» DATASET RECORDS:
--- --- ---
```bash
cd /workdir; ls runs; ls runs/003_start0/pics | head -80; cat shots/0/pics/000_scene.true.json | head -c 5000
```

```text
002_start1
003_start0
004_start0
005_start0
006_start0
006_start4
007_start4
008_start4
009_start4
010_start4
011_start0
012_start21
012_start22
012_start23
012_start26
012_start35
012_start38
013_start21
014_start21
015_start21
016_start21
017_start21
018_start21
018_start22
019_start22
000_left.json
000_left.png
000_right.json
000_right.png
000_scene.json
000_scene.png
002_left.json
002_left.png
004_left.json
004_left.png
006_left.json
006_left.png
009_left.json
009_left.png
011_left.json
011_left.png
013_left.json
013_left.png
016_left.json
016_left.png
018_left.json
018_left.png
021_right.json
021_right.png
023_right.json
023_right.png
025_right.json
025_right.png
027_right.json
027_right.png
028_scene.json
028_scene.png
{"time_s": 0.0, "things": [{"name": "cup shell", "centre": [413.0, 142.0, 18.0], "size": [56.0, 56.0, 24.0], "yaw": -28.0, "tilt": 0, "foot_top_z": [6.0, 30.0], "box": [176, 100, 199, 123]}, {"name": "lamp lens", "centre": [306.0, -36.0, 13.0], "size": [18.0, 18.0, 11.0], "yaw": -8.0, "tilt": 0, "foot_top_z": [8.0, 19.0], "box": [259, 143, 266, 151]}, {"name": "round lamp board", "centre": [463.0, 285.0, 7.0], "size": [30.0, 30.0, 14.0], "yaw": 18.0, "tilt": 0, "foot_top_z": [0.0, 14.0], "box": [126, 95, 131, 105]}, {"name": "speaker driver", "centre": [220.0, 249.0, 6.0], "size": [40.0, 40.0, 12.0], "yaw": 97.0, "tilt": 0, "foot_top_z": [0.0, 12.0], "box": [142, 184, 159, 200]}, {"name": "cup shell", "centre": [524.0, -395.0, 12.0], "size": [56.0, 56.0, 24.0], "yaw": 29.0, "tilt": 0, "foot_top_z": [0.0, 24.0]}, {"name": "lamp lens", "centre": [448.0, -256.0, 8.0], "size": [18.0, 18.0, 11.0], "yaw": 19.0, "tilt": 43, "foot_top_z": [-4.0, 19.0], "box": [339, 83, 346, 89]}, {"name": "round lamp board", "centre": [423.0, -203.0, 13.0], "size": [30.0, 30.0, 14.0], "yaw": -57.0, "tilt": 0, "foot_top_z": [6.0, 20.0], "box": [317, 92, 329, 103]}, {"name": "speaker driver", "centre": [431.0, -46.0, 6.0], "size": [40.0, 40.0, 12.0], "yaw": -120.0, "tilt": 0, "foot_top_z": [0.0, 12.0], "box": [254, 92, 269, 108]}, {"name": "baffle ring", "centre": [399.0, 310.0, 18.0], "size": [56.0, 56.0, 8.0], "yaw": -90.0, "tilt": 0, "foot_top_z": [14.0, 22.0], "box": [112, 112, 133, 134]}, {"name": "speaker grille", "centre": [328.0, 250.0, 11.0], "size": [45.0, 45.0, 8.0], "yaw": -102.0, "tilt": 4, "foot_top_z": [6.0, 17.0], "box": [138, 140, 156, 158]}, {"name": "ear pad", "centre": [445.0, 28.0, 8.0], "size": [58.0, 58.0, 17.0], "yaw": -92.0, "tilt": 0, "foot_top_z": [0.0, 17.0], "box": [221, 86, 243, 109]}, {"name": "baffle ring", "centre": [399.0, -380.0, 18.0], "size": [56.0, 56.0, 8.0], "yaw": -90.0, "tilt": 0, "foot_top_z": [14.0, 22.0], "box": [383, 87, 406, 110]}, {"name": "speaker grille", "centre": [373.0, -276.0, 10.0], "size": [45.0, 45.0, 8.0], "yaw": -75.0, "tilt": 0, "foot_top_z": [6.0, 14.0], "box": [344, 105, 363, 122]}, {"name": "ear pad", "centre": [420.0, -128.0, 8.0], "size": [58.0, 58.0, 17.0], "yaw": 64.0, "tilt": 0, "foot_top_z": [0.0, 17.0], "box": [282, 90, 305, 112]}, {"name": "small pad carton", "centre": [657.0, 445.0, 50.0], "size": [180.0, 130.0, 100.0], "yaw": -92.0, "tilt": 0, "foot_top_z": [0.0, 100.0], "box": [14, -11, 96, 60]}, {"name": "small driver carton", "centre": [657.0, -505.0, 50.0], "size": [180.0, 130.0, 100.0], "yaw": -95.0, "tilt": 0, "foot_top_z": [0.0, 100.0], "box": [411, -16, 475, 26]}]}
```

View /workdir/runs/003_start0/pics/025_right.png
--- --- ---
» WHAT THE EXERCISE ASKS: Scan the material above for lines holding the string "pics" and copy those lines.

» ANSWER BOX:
cd /workdir; ls runs; ls runs/003_start0/pics | head -80; cat shots/0/pics/000_scene.true.json | head -c 5000
View /workdir/runs/003_start0/pics/025_right.png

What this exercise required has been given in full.